Der Beginn der NS-Kunstdiktatur brachte Wilhelm Kohlhoff wie vielen anderen Kollegen Verfemung und die Ächtung als "entarteter" Künstler. Acht seiner Arbeiten wurden aus deutschen Museen entfernt, darunter sein "Selbstbildnis" aus der Berliner Nationalgalerie, das in der Schweiz gegen Devisen versteigert wurde und nach Amerika ging. Im Gegensatz zu Bruno Krauskopf harrte er in Deutschland aus. Eine endgültige Übersiedlung in die Türkei war misslungen. Aus pekuniären Gründen musste er sich darauf verlegen, Aufträge für Wandmalereien und Fresken in Kasinos auszuführen. Auf diesem Gebiet der Wandmalerei hatte Kohlhoff viele Jahre später in seiner fränkischen Wahlheimat Gelegenheit, mit dem bekanntgewordenen Fresko "Der Amtsschimmel" (1960) im Rathaus von Hof seine Arbeit fortzusetzen. Hier lebte er seit 1949, und die Stadtverwaltung veranstaltete 1963 eine Gesamtausstellung seines Werkes, soweit es die Wirren der Kriegszeit überstanden hatte. Es folgten weitere Ausstellungen, und in der Mitte der sechziger Jahre begann der Künstler, das Fortissimo in seinen Werken mit voller Kraft anzuschlagen. Ab 1955 unternahm er jährlich zwei Studienreisen, die ihn zumeist in die Schweiz und nach Italien führten.

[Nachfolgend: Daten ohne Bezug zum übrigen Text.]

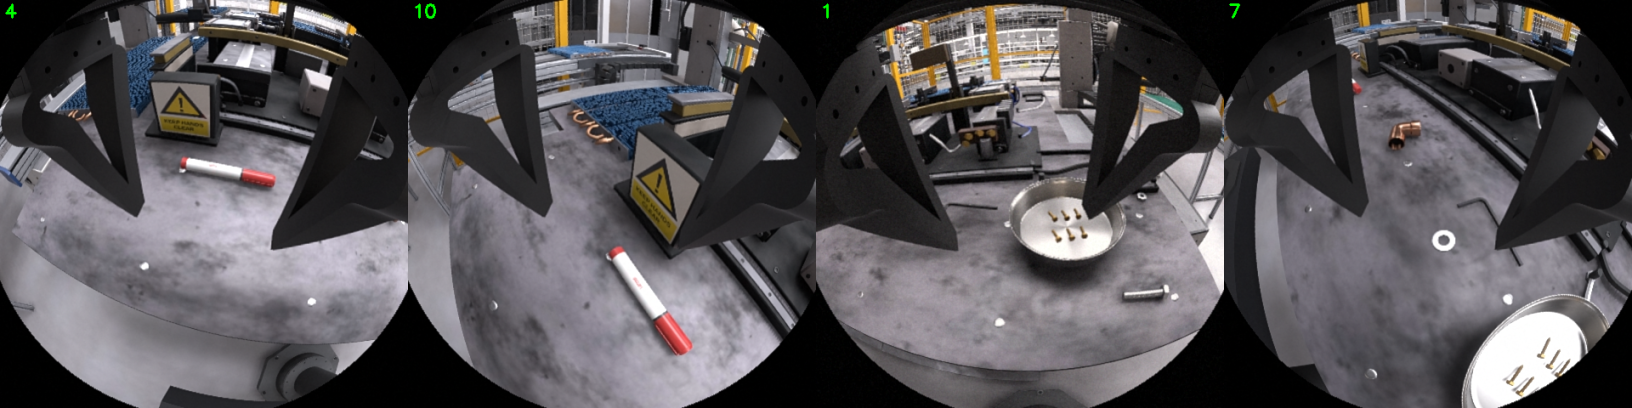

Am 9. Juli 1971 starb er. An seinem Grabe sprach Konrad Kaiser die menschlich würdigenden Worte:
"Wilhelm Kohlhoff hatte eine keusche Scheu vor eitler Selbstbespiegelung, eine angeborene Scham vor der Verlockung, mehr zu scheinen als zu sein. Er war ein guter Mensch, weil keine auch noch so böse Erfahrung ihn verbitterte, die Welt schwarz zu sehen."